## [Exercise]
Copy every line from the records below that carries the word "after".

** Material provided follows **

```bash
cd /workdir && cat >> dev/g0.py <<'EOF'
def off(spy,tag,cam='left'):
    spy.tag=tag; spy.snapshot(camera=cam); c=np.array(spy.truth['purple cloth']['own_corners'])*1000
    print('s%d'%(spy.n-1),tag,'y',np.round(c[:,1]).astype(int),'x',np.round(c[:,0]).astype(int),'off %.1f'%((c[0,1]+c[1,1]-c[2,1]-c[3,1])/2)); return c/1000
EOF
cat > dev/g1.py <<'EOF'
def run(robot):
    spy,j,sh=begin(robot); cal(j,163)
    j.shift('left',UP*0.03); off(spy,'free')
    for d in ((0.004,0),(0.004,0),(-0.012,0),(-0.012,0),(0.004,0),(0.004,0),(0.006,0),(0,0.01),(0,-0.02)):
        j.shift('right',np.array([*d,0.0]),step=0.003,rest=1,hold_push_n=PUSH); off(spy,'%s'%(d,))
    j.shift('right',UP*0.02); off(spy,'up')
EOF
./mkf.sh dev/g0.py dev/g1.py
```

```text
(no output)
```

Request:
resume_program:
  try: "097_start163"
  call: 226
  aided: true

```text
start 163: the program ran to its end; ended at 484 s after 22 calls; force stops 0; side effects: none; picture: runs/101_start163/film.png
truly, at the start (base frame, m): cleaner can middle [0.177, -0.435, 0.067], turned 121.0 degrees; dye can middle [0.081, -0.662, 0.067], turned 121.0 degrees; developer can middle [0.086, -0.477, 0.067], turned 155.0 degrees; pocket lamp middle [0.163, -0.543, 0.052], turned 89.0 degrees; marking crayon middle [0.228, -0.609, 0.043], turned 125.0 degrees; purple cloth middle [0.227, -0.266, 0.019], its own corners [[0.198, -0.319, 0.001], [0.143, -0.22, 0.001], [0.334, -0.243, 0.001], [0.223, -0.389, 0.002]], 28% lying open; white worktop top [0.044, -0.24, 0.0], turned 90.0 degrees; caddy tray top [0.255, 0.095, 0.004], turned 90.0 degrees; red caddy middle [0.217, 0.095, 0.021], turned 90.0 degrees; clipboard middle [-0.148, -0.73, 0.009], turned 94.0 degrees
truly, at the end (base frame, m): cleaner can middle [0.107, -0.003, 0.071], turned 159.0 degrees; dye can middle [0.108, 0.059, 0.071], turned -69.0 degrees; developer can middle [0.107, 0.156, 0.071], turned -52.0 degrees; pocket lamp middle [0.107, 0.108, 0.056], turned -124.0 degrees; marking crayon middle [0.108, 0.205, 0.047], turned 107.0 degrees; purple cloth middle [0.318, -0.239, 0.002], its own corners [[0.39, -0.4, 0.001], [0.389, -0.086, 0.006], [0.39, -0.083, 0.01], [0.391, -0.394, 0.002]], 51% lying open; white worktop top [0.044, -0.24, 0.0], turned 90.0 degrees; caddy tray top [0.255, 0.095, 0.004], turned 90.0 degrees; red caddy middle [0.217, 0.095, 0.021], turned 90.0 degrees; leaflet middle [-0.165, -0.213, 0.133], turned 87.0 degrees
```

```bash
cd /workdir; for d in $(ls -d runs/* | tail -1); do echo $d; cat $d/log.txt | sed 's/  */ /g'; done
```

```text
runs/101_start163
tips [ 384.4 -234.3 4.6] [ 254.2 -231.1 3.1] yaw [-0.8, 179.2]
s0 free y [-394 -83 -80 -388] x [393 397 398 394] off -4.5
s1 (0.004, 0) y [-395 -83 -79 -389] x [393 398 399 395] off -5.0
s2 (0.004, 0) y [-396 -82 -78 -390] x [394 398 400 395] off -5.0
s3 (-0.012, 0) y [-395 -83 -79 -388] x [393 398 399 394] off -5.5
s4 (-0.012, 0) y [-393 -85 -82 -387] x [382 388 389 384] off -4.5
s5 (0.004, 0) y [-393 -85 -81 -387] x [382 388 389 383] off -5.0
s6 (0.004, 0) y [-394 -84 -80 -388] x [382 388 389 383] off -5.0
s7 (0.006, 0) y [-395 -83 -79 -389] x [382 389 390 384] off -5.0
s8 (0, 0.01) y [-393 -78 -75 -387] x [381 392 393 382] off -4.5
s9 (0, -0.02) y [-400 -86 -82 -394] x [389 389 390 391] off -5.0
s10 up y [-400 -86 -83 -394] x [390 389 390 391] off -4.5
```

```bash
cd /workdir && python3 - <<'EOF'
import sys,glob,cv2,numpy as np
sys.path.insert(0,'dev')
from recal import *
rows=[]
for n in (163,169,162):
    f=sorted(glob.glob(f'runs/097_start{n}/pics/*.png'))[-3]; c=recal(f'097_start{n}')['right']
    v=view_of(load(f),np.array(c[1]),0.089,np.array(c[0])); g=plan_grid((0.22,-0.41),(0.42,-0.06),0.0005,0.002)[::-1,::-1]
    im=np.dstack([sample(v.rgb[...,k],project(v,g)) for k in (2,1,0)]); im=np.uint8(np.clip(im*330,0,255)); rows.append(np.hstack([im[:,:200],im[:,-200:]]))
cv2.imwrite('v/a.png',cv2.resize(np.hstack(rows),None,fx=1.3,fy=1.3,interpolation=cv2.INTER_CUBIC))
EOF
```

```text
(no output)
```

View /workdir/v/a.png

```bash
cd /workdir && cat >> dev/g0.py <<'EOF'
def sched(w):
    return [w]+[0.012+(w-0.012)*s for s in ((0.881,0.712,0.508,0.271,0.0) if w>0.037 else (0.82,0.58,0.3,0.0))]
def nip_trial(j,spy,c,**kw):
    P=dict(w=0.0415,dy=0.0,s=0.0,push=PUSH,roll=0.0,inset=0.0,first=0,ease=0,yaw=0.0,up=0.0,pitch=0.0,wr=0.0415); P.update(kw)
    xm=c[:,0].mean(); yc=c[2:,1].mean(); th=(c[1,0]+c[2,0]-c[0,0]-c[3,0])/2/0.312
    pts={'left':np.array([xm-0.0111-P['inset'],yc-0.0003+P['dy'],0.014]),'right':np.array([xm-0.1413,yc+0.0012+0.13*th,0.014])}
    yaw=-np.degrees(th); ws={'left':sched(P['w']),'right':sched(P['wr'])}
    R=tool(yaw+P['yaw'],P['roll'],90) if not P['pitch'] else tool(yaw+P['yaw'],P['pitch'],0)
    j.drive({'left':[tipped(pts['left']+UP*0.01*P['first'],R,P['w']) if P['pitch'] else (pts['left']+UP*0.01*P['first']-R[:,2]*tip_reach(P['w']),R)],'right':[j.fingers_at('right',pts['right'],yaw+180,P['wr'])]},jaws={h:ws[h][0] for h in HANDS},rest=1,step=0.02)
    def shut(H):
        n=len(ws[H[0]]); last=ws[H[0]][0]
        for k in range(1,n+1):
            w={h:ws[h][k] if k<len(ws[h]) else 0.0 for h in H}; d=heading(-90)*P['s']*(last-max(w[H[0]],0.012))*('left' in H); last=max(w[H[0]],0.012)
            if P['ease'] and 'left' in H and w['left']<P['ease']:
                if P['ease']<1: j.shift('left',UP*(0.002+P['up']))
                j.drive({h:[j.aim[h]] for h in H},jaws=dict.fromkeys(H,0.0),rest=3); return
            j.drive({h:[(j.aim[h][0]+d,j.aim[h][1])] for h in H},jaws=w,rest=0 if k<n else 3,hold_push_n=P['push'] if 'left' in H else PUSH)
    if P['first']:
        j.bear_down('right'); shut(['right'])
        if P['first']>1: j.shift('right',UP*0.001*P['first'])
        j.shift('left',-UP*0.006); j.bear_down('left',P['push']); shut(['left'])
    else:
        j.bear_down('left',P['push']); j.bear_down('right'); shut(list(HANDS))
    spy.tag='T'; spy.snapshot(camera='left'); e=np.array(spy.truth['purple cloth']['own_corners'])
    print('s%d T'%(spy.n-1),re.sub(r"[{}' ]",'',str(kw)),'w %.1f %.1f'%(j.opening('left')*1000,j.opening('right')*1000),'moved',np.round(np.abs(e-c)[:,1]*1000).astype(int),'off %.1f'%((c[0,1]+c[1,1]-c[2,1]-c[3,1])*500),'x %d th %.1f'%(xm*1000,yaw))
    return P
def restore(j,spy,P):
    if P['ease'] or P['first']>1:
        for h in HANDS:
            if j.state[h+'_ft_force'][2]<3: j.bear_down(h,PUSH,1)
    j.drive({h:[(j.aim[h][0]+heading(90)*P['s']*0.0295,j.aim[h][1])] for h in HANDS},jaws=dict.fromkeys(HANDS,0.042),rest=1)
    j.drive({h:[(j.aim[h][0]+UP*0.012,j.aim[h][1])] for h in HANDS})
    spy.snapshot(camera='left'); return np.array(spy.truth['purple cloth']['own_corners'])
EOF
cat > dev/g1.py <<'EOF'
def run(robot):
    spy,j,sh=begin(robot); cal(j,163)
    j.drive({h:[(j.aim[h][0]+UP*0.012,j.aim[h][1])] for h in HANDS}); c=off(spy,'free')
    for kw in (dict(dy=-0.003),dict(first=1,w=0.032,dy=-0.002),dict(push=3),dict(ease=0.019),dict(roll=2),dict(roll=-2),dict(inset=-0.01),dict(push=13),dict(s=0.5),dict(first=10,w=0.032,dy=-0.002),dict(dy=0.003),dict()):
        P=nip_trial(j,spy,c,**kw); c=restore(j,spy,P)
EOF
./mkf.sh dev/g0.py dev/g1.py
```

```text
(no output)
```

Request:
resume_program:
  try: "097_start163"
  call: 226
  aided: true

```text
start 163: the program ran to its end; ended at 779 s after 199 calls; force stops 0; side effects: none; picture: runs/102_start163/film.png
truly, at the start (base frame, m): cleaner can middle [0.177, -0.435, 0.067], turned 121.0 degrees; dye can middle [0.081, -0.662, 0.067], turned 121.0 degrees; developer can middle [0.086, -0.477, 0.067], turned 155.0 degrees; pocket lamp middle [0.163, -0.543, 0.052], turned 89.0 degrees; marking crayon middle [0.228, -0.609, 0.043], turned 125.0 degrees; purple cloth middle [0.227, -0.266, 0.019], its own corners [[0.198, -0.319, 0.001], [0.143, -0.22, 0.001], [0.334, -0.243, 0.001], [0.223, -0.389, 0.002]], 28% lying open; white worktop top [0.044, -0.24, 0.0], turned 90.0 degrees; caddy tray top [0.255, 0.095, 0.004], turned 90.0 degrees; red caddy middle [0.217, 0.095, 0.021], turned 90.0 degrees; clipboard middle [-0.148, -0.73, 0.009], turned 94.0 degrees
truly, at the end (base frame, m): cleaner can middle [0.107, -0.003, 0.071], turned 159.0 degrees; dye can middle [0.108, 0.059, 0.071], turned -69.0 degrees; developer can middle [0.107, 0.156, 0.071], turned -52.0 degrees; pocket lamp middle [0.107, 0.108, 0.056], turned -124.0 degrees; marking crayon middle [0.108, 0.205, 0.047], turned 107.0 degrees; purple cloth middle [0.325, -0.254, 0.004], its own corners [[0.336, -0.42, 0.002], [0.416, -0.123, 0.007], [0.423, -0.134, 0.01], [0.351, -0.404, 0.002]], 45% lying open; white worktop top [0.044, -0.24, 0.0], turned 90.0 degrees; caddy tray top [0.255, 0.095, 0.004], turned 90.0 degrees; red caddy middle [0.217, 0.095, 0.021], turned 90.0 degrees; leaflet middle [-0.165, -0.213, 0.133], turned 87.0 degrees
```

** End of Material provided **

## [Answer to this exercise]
start 163: the program ran to its end; ended at 484 s after 22 calls; force stops 0; side effects: none; picture: runs/101_start163/film.png
start 163: the program ran to its end; ended at 779 s after 199 calls; force stops 0; side effects: none; picture: runs/102_start163/film.png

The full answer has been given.